То же самое происходит и с устной речью. Когда встречаются два сообщества, говорящие на разных языках, они вырабатывают некий понятный для всех суррогат языка, лишенный всякой грамматики. Грамматика появляется только в следующем поколении, когда дети привносят его в суррогатный язык взрослых. Таким образом создается грамматически полноценный креольский язык. Таково, например, утверждение лингвиста Дерека Биккертона (см.: Рестак, 1988, с. 216-217). Так, глухие Адам и Ева не смогли бы создать полноценный язык жестов, такой язык мог возникнуть только после появления на свет их детей – Каина и Авеля.

Грамматический потенциал присутствует в каждом детском мозге и всегда готов к взрыву. Эта способность реализуется всякий раз, когда возникают подходящие условия, что хорошо видно на примере изолированных глухих детей, которые по счастливой случайности сталкиваются с языком жестов. В этом случае даже самое мимолетное знакомство с грамматикой мгновенно производит просто разительные изменения. Взгляд на знаки, обозначающие отношения подлежащего и дополнения, может разбудить дремлющие грамматические способности мозга и произвести настоящее извержение, приводящее к быстрому превращению системы жестов в настоящий язык. Среди детей грамматика распространяется со скоростью лесного пожара. Для того чтобы этого не произошло, нужна очень высокая степень изоляции.

У Массье было также представление о числах, хотя он и не знал их названий:

«Перед тем как я поступил в школу, я не знал, как считать. Меня научили счету мои пальцы. Я не знал чисел, я считал пальцы, и если предметов было больше десяти, то я делал зарубки на палочке».

Дальше Массье рассказывает, как он завидовал другим детям, которые ходили в школу; как он брал в руки книги, но не мог в них ничего понять; как он пытался пером переписывать из книг буквы, зная, что они обладают какой-то силой, но не мог уяснить их значения.

Сикар удивительно талантливо описывает процесс обучения Массье. Он обнаружил (как я в случае с Джозефом), что у мальчика хороший глаз: он начал рисовать разные предметы и просил Массье делать то же самое. Потом для того, чтобы научить мальчика чтению, Сикар стал подписывать рисунки. Сначала его ученик был «совершенно озадачен. Он никак не мог понять, каким образом эти линии, которые не являются картинами, могут с такой быстротой и точностью обозначать предметы и представлять их». Потом внезапно Массье ухватил идею абстрактного и символического представления: «в тот момент он понял все преимущества и трудности письма. Теперь с рисованием было покончено, он перешел к письму».

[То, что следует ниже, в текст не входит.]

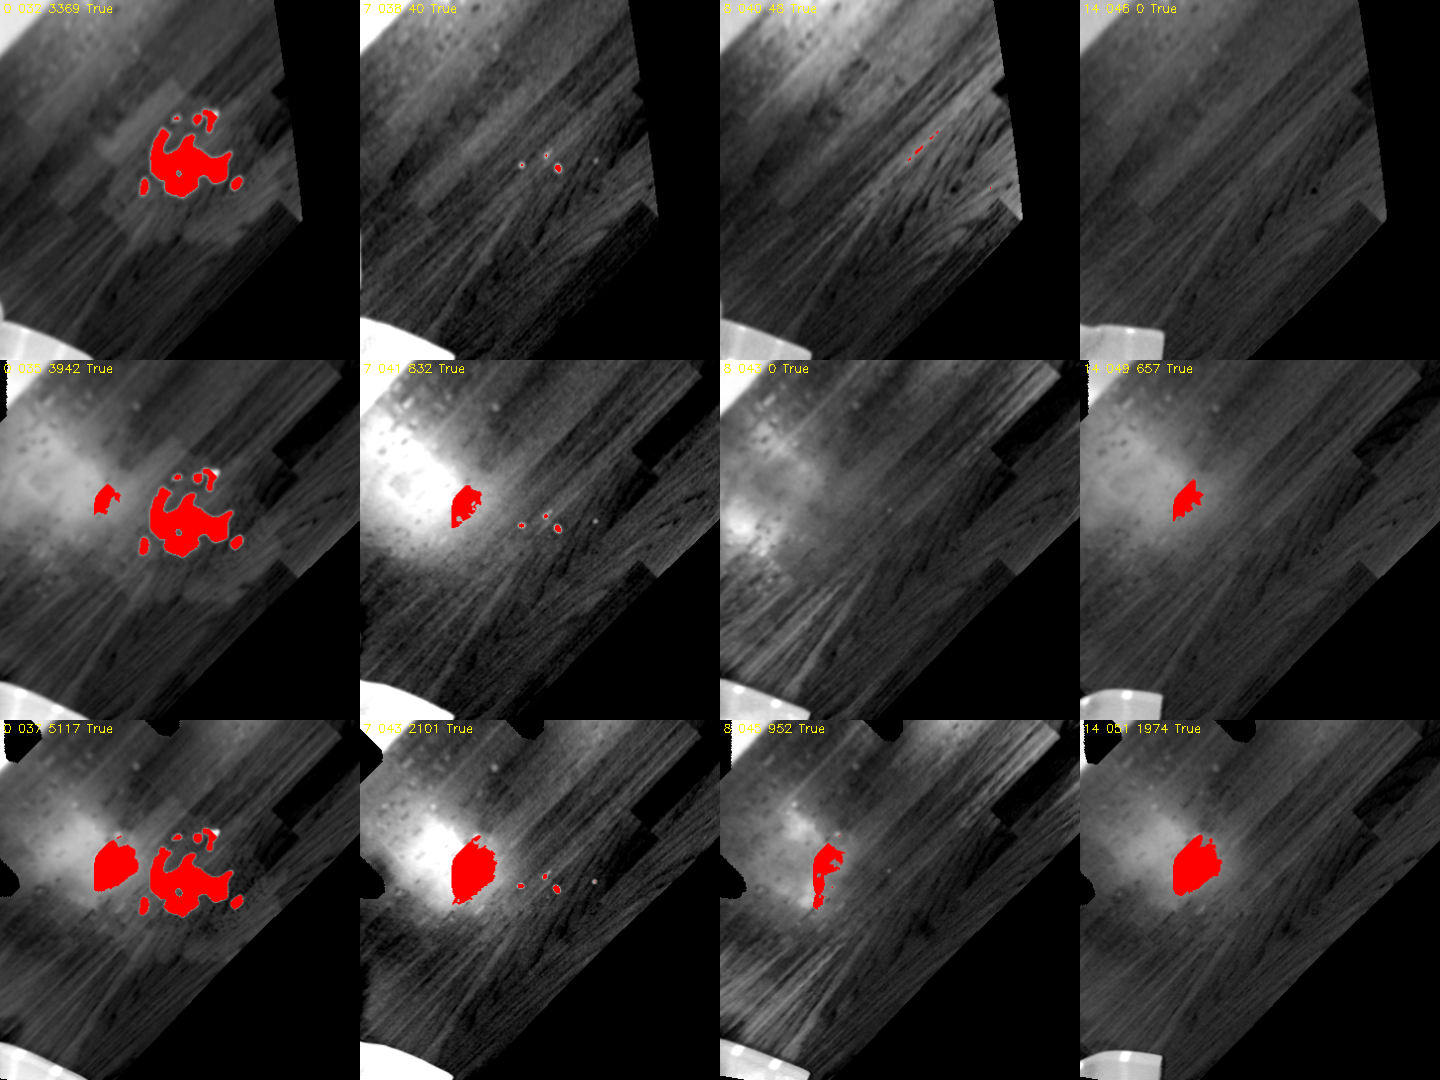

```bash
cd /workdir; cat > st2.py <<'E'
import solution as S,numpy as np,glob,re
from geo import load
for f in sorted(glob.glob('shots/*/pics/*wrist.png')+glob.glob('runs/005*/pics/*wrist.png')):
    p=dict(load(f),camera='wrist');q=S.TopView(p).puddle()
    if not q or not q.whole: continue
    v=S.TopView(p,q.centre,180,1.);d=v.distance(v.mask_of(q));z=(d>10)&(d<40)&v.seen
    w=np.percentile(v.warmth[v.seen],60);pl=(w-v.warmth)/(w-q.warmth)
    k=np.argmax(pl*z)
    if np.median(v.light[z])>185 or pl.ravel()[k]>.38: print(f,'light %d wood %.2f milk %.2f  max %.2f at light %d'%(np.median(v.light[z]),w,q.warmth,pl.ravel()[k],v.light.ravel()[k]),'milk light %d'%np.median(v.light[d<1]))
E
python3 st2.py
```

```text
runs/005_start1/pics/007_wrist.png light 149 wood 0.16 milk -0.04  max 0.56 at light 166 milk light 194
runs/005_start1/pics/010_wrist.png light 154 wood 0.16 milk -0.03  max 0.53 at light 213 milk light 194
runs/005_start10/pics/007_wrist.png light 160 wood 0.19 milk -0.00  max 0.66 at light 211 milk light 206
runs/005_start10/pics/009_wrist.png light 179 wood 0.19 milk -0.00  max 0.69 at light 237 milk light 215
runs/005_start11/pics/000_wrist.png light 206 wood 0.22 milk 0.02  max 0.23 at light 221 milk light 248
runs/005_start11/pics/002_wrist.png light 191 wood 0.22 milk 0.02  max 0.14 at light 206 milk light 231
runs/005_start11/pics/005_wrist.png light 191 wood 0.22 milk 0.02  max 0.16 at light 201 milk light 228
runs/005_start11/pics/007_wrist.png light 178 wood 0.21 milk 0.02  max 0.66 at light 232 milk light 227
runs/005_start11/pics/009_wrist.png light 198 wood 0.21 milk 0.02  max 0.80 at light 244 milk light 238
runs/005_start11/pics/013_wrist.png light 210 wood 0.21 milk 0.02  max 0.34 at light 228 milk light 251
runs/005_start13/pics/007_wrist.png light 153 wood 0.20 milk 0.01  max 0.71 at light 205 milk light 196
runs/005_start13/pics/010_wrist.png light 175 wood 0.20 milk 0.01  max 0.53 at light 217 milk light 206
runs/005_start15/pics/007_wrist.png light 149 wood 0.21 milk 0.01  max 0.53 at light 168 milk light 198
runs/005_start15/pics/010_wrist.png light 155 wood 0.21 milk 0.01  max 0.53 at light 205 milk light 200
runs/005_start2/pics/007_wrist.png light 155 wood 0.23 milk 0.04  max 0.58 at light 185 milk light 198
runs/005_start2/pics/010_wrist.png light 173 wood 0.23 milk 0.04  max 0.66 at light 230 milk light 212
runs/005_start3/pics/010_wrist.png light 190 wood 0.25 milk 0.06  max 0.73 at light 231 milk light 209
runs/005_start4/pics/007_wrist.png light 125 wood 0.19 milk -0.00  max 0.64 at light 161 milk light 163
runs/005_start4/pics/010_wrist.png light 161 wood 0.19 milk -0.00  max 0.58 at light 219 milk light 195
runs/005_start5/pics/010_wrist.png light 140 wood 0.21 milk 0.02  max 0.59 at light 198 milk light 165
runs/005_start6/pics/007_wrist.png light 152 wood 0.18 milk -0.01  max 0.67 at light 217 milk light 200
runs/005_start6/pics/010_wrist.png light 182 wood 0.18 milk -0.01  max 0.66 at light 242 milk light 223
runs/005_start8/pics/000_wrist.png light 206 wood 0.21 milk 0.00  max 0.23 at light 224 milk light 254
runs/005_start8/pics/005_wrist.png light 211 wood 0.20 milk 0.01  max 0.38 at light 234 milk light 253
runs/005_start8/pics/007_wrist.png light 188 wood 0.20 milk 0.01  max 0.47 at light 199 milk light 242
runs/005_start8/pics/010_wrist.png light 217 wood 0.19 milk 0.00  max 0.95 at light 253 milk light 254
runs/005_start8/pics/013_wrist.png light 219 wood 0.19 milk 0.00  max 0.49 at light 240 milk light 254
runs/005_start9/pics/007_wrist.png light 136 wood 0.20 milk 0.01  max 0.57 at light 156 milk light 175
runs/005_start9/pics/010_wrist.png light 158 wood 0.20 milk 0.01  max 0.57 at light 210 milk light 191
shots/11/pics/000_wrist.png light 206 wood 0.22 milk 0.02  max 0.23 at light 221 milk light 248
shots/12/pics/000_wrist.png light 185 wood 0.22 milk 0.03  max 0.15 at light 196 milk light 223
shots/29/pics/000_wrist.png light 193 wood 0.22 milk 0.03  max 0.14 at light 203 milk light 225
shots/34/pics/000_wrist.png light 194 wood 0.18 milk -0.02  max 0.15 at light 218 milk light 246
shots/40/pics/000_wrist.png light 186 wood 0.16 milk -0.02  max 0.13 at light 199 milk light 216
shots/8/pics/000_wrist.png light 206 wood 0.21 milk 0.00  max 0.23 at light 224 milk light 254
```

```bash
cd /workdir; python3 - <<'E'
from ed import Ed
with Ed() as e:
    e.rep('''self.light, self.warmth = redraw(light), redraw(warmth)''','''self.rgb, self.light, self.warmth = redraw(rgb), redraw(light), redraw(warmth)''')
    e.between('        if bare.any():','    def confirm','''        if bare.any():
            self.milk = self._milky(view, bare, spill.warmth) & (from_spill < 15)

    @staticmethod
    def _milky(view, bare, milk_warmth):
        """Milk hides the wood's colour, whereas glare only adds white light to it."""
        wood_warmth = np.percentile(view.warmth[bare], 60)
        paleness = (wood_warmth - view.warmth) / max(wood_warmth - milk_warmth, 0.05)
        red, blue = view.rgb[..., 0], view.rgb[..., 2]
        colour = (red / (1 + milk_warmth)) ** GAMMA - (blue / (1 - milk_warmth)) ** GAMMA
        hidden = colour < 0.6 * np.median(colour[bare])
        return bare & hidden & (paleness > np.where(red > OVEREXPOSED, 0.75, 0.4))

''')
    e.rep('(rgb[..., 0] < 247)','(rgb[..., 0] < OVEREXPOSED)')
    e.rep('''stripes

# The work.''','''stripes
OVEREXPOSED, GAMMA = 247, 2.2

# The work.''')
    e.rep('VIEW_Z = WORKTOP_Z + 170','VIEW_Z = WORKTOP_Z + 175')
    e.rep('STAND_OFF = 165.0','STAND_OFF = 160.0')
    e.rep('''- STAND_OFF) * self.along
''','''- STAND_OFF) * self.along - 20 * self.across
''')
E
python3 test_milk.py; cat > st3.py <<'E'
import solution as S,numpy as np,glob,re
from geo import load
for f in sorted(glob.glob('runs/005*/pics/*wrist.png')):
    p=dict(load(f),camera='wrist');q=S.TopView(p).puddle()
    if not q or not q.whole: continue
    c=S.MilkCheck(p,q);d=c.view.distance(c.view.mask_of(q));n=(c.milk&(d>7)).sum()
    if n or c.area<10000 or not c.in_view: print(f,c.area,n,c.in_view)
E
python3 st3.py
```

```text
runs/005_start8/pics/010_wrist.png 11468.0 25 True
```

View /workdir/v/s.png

Массье понял, что объект или образ могут быть представлены именем. Мальчиком овладела страшная, неуемная жажда к именам. Сикар дает чудесное описание того, как они с Массье ходили на прогулки, во время которых Массье спрашивал и записывал названия всего, что видел:

«Мы пошли в сад, чтобы записать названия фруктов. Мы ходили в лес, чтобы научиться отличать дуб от вяза, иву от тополя, а потом перешли ко всем лесным обитателям. У него не хватало табличек и карандашей для всех имен и названий, которыми я исписал его словарь, и душа его росла и ширилась вместе со всеми этими бесчисленными названиями. Визиты Массье в лес напоминали визит землевладельца, впервые объезжающего свои богатые угодья».